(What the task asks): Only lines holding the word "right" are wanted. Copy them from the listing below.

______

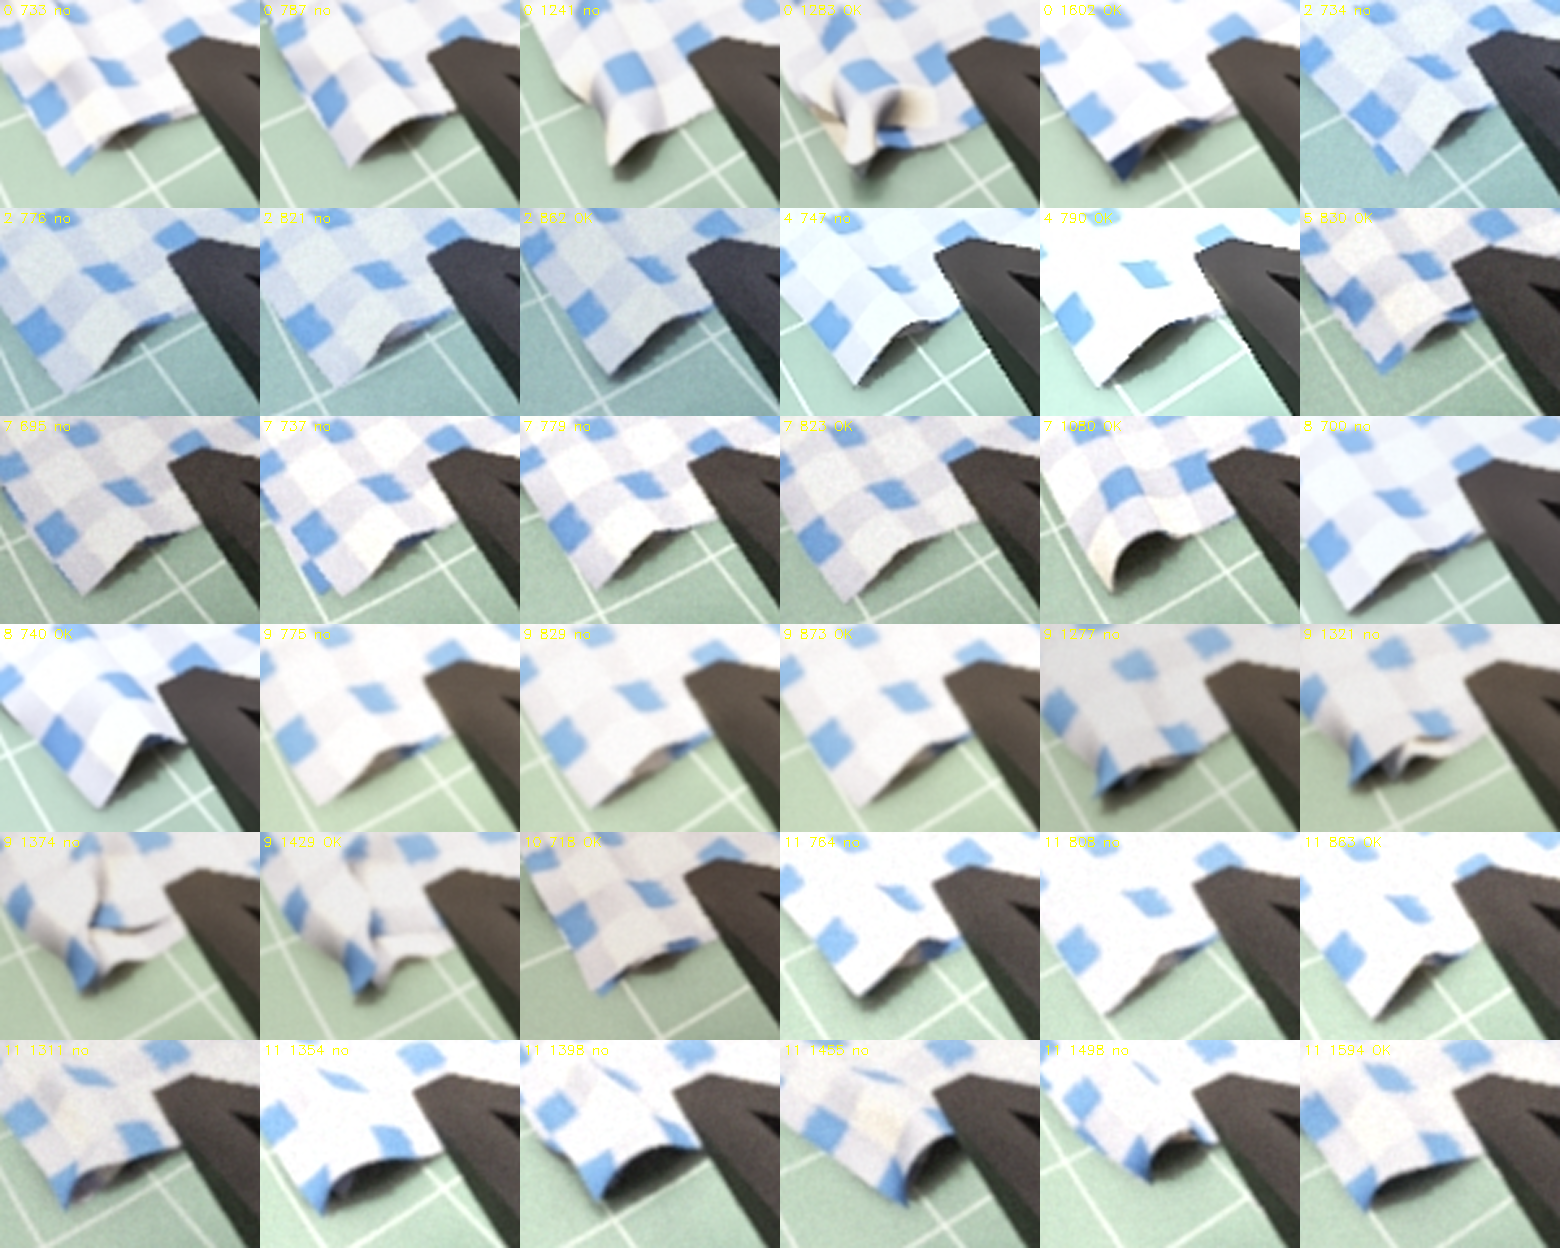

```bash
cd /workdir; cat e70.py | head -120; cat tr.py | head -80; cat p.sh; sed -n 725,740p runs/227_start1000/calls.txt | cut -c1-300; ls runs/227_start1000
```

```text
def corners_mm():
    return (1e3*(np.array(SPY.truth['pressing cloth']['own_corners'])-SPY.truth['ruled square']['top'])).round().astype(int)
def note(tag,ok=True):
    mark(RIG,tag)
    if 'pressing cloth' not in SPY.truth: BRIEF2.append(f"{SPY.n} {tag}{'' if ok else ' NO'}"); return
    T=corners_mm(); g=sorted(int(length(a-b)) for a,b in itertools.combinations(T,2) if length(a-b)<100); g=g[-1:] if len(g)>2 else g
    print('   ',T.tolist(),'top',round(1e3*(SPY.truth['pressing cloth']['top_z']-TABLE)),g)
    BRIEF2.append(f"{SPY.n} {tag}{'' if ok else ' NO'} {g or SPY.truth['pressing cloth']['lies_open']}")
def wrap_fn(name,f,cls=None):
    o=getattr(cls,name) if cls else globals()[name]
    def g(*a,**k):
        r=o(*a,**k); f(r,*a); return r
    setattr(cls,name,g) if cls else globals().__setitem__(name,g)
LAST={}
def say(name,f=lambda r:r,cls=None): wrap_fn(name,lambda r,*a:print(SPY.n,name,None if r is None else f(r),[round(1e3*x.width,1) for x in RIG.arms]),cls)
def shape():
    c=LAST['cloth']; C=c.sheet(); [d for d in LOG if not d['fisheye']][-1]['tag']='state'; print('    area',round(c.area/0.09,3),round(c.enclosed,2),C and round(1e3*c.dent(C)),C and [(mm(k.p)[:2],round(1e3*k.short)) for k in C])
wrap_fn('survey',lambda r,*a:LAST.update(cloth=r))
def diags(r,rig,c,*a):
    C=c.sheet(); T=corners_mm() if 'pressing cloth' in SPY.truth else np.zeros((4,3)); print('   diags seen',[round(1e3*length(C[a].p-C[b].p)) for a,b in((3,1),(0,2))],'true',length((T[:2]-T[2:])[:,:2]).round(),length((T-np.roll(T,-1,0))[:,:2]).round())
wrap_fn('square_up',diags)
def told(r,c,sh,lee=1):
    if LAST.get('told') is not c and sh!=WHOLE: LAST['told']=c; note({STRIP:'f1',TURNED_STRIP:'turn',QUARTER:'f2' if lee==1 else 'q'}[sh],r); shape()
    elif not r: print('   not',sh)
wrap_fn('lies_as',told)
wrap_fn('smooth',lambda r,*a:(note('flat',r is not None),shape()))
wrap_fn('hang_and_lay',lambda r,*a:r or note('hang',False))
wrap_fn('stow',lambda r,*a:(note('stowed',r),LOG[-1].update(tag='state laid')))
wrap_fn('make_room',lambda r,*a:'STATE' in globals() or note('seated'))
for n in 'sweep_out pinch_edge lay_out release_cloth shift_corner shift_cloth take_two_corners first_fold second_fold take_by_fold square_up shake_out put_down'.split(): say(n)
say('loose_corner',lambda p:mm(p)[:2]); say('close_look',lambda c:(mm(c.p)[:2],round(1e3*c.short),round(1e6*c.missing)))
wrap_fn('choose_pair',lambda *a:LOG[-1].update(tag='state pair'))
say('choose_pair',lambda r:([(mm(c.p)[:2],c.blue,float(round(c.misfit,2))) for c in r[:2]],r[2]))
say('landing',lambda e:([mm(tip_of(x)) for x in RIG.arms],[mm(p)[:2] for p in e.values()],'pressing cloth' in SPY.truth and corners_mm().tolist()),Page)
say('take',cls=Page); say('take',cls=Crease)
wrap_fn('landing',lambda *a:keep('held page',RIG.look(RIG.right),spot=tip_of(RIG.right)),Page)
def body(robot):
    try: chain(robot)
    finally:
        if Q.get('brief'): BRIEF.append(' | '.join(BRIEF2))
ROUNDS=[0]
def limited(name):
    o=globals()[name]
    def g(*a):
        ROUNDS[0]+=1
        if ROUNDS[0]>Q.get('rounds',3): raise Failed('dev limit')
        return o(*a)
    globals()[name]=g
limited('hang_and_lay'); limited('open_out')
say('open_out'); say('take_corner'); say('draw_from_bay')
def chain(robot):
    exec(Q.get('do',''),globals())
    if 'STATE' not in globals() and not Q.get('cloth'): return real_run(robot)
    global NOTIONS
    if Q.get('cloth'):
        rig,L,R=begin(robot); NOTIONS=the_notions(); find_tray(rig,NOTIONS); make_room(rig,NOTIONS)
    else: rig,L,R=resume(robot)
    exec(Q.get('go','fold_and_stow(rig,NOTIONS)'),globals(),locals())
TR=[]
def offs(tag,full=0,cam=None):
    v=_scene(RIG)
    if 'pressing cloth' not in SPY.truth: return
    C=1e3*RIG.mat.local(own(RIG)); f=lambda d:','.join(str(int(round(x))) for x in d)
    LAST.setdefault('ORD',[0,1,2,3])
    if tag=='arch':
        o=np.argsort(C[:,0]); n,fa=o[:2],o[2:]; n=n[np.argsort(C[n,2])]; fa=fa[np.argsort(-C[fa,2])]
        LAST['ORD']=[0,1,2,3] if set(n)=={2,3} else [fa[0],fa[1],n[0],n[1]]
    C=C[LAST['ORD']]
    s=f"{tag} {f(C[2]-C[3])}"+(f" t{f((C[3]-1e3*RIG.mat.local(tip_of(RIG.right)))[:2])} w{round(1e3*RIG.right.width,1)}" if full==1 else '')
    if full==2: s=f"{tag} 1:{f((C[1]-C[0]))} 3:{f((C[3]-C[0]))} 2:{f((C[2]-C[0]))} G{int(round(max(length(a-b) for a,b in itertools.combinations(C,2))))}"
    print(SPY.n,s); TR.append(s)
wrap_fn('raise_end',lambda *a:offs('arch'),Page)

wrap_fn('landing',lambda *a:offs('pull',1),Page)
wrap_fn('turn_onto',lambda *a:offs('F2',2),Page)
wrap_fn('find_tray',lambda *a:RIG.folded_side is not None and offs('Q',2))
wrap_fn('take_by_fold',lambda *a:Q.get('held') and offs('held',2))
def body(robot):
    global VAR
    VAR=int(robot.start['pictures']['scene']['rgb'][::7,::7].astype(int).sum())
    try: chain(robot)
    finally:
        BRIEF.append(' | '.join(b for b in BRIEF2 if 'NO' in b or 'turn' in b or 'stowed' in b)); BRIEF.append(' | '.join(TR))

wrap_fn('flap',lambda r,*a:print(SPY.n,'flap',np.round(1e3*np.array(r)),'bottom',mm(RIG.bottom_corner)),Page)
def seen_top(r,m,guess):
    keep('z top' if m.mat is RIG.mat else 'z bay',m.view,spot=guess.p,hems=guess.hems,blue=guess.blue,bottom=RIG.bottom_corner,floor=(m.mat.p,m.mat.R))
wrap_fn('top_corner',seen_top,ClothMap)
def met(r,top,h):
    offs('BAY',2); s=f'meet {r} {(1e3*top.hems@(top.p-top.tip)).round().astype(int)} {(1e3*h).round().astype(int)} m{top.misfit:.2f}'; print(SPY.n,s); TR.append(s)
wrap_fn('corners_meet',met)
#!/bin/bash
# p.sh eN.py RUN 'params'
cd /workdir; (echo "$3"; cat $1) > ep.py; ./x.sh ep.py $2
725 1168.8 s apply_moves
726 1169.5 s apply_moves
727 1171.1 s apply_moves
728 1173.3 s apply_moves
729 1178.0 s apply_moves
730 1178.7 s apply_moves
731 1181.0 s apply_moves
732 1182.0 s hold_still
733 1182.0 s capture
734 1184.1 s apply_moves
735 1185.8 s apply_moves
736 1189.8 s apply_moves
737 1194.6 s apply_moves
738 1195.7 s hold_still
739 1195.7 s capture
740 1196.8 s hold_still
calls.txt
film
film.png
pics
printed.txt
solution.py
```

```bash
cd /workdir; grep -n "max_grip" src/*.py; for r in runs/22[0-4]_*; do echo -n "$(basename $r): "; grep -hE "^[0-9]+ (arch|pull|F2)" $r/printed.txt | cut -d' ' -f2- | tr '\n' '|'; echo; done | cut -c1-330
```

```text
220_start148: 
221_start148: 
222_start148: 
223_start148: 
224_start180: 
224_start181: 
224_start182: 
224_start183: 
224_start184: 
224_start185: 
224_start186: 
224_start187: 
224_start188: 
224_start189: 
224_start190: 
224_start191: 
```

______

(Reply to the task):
wrap_fn('landing',lambda *a:keep('held page',RIG.look(RIG.right),spot=tip_of(RIG.right)),Page)
    s=f"{tag} {f(C[2]-C[3])}"+(f" t{f((C[3]-1e3*RIG.mat.local(tip_of(RIG.right)))[:2])} w{round(1e3*RIG.right.width,1)}" if full==1 else '')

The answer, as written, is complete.